Pensieri e riflessioni su "Le luci nelle case degli altri" di Chiara Gamberale
Autore: Chiara Gamberale
Editore: Mondadori
ISBN: 8804595442
ISBN-13: 9788804595441
Pagine: 392
Sinossi:
Mandorla è la bambina felice di una ragazza madre piena di fantasia. Maria, la mamma, lavora come amministratrice d'immobili e ha lo speciale dono di trasformare ogni riunione condominiale in toccanti sedute di terapia di gruppo... Quando un tristissimo giorno Maria muore cadendo dal motorino, i condomini di via Grotta Perfetta 315, quelli che più le volevano bene, scoprono da una lettera che proprio nel loro stabile la piccola Mandorla è stata concepita... ma su chi sia il padre, la lettera tace. Proprio perché con tutti Maria sapeva instaurare un legame intenso, nessun uomo tra i condomini si sente sollevato agli occhi degli altri dal sospetto di essere il padre di Mandorla. È così che verrà presa la decisione di non fare il test del DNA su Mandorla, e stabiliscono di crescere la bambina tutti assieme. È questo il fatale presupposto di una commedia umana che, con l'alibi del paradosso, in realtà ci chiama in causa tutti.

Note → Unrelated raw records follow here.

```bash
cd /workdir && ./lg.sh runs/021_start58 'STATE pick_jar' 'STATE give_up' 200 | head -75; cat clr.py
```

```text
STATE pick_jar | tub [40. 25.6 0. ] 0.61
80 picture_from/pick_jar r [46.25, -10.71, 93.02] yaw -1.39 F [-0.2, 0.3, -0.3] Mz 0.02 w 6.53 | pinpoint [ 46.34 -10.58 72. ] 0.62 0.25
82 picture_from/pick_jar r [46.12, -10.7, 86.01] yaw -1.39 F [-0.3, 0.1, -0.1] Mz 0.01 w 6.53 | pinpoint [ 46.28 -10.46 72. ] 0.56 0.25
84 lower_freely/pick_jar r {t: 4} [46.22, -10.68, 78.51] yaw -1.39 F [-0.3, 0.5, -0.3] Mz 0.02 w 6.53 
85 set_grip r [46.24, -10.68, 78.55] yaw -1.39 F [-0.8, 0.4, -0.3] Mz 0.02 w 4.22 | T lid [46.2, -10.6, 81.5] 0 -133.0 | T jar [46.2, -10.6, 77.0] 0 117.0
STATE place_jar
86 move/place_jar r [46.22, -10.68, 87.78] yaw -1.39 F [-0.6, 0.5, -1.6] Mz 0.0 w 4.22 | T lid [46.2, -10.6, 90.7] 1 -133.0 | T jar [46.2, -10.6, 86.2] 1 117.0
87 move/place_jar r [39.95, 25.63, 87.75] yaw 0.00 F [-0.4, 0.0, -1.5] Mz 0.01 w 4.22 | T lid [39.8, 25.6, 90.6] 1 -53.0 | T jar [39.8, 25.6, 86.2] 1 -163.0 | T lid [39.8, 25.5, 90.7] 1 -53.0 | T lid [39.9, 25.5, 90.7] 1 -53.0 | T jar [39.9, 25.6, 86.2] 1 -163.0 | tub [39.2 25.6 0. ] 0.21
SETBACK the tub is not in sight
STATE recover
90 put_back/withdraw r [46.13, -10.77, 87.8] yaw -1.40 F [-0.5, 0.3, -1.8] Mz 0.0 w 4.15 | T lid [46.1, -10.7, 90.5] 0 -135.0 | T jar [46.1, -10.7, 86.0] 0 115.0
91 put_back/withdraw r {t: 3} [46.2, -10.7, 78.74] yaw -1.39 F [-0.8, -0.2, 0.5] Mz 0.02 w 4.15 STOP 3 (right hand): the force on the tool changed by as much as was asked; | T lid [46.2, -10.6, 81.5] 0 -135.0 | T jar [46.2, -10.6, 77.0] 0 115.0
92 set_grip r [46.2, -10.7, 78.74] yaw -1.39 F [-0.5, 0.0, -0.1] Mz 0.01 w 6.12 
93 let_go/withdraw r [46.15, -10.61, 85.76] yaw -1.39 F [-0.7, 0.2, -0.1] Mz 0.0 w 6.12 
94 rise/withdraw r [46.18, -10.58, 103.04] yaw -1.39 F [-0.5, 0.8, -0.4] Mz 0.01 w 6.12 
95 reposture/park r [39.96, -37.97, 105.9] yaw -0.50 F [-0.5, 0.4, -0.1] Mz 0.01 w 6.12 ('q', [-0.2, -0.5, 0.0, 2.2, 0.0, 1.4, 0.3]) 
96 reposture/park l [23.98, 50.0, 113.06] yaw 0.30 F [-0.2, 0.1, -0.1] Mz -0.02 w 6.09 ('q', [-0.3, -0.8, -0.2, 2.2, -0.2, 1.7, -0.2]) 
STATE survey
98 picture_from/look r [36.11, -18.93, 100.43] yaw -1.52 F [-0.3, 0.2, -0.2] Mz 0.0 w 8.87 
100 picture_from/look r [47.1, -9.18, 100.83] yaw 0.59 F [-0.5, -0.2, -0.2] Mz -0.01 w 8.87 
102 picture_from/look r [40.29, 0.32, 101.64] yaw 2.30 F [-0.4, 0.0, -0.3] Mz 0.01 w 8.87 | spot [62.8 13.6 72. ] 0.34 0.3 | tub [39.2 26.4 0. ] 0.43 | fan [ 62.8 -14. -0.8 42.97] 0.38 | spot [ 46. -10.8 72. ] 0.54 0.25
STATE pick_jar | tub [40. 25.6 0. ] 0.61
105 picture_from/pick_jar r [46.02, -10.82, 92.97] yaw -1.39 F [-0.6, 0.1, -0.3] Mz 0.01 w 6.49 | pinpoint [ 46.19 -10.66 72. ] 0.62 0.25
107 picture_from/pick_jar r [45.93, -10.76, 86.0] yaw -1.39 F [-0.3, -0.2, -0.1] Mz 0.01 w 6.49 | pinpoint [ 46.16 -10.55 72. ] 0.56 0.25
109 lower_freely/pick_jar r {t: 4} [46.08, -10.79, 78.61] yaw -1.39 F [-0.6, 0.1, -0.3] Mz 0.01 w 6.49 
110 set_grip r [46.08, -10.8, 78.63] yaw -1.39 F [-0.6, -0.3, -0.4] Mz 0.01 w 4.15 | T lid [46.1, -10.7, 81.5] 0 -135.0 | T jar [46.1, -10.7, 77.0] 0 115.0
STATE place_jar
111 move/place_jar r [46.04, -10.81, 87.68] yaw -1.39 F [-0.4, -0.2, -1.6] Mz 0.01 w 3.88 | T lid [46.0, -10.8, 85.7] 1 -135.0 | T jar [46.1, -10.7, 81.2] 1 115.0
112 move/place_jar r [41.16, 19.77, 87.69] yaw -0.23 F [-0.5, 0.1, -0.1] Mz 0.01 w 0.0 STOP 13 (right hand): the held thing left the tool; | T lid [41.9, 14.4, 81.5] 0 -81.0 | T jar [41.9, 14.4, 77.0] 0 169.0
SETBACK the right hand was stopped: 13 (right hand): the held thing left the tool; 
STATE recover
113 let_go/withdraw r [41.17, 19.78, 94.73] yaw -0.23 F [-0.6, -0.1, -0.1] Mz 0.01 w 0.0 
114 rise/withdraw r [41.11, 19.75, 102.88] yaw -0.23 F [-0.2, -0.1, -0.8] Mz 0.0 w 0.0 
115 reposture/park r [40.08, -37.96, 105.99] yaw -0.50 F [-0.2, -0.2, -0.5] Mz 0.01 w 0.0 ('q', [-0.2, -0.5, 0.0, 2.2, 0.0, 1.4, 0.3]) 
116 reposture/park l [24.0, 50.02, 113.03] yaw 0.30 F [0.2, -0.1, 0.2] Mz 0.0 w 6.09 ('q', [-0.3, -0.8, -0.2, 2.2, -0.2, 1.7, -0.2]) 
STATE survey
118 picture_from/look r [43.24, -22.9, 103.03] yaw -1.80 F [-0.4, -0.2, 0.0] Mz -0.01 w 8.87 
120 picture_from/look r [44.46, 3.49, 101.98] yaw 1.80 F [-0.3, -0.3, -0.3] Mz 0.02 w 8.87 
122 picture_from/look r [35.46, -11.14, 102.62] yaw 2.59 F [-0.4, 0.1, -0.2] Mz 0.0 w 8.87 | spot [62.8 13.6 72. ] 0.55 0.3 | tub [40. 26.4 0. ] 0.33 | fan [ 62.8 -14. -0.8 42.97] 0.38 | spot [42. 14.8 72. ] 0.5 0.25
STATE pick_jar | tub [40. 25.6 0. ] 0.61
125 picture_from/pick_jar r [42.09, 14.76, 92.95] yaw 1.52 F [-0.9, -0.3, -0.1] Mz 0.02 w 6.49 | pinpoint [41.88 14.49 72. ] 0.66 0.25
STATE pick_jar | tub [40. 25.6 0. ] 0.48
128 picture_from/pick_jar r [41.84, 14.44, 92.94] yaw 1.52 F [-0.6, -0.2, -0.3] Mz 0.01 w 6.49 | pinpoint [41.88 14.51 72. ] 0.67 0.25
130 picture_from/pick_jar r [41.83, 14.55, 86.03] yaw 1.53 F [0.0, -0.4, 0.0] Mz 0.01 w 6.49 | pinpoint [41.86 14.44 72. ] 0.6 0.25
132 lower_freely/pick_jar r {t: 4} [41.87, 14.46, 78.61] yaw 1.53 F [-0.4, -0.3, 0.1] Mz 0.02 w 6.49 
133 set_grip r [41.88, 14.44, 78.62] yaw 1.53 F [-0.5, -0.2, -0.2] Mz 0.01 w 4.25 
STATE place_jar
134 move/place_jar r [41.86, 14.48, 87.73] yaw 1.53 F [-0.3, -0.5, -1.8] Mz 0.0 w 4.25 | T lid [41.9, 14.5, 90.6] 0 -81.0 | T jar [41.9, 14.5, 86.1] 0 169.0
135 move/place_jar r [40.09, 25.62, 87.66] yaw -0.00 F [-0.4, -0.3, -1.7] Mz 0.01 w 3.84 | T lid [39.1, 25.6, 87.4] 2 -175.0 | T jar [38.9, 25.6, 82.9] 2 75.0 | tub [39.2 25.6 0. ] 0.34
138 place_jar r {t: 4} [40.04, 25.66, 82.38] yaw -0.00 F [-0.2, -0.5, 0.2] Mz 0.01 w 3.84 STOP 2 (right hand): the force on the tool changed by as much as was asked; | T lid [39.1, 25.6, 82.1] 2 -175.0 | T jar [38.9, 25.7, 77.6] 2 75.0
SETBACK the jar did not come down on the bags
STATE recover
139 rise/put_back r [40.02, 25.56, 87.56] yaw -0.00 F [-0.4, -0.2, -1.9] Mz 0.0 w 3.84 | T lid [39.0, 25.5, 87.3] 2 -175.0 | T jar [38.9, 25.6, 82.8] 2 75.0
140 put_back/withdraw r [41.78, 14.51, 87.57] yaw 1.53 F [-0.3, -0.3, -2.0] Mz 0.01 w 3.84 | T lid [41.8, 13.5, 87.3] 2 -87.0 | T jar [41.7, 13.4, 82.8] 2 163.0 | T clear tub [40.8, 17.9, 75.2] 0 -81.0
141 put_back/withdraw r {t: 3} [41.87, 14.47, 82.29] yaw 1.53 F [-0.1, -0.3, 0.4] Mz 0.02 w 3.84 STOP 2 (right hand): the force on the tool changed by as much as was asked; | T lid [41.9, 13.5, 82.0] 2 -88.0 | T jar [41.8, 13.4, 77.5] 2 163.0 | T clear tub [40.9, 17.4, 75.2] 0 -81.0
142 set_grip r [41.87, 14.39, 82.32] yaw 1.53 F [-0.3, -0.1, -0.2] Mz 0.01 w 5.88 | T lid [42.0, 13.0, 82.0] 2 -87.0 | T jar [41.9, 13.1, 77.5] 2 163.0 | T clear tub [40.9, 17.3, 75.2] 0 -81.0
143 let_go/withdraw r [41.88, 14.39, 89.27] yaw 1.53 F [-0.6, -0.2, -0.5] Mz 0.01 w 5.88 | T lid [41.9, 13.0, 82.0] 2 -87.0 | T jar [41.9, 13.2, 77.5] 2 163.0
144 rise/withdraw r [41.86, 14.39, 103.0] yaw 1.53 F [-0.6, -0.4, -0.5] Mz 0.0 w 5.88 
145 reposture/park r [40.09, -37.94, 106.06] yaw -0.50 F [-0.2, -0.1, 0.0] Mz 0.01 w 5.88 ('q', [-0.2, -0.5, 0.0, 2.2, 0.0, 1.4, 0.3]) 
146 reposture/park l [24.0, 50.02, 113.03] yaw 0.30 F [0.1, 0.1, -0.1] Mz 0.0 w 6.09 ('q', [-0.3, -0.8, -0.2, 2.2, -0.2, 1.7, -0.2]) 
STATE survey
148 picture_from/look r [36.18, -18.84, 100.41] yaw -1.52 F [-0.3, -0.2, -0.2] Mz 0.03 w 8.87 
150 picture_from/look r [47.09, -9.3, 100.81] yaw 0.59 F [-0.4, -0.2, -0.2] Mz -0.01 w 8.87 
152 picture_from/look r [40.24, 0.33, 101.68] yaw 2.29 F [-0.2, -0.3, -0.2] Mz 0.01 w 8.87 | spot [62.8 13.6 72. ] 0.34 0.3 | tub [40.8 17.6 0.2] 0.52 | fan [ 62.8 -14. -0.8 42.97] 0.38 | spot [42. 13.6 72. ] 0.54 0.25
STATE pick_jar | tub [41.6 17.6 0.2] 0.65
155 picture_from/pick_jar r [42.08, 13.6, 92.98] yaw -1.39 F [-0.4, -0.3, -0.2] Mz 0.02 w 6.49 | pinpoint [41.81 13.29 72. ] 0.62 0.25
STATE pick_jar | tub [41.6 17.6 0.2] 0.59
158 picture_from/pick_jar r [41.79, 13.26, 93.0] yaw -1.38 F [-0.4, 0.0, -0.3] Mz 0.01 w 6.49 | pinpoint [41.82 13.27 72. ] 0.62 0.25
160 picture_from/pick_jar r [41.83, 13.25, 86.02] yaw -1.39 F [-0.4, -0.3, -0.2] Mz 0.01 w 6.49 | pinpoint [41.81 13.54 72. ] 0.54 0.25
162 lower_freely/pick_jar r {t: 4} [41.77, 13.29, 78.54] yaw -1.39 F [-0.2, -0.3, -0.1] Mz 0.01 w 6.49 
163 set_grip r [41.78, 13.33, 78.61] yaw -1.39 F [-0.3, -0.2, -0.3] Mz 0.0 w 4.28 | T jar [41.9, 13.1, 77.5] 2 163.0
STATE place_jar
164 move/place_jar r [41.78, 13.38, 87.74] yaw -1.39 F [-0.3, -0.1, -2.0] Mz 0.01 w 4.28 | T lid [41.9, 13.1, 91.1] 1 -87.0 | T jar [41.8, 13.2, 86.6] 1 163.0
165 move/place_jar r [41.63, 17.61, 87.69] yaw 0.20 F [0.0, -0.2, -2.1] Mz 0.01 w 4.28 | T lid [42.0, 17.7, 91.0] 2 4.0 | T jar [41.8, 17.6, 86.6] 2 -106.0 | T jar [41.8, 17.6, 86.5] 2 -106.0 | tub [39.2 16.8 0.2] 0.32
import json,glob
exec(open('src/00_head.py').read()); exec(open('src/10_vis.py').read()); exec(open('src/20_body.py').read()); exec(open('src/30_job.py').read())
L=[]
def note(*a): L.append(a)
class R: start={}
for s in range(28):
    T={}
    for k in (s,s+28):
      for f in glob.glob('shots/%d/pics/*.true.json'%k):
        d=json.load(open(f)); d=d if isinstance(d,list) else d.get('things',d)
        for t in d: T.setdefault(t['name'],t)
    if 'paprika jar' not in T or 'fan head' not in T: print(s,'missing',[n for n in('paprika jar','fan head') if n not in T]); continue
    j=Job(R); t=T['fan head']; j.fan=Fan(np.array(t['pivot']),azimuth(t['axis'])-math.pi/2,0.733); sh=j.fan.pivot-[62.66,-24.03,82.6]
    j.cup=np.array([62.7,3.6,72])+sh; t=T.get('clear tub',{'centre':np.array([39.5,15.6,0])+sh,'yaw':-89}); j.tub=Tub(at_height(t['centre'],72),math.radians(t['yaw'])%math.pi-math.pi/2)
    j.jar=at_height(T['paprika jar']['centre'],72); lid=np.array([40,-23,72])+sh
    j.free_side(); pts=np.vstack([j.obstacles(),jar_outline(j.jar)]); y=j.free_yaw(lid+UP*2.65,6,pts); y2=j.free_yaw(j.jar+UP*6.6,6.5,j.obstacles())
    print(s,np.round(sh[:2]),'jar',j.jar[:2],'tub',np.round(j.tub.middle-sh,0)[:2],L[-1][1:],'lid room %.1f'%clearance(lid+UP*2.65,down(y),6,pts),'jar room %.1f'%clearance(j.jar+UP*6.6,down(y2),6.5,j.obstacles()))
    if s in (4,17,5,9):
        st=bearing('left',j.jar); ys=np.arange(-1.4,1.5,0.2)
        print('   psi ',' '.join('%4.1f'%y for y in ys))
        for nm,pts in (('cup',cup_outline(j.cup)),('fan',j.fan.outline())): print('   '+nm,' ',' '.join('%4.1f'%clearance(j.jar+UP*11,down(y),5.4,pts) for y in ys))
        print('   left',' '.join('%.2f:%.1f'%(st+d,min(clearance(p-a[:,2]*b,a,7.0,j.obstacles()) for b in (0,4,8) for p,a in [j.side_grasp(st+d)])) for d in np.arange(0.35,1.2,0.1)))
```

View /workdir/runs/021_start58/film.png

E mentre, di piano in piano, Mandorla cresce, s'innamora, cerca suo padre e se stessa, ci si avventura con lei verso rivelazioni luminose e rivelazioni scomode, si assiste a nuove unioni e a separazioni necessarie. L'autrice costruisce attorno al cuore pulsante della sua protagonista un romanzo corale dove i grandi archetipi si mescolano agli struggimenti contemporanei, la verità e la menzogna cambiano continuamente di segno per dare vita a una voce fresca e profonda, che condurrà, fiduciosa soprattutto dei suoi dubbi, verso un finale sorprendente.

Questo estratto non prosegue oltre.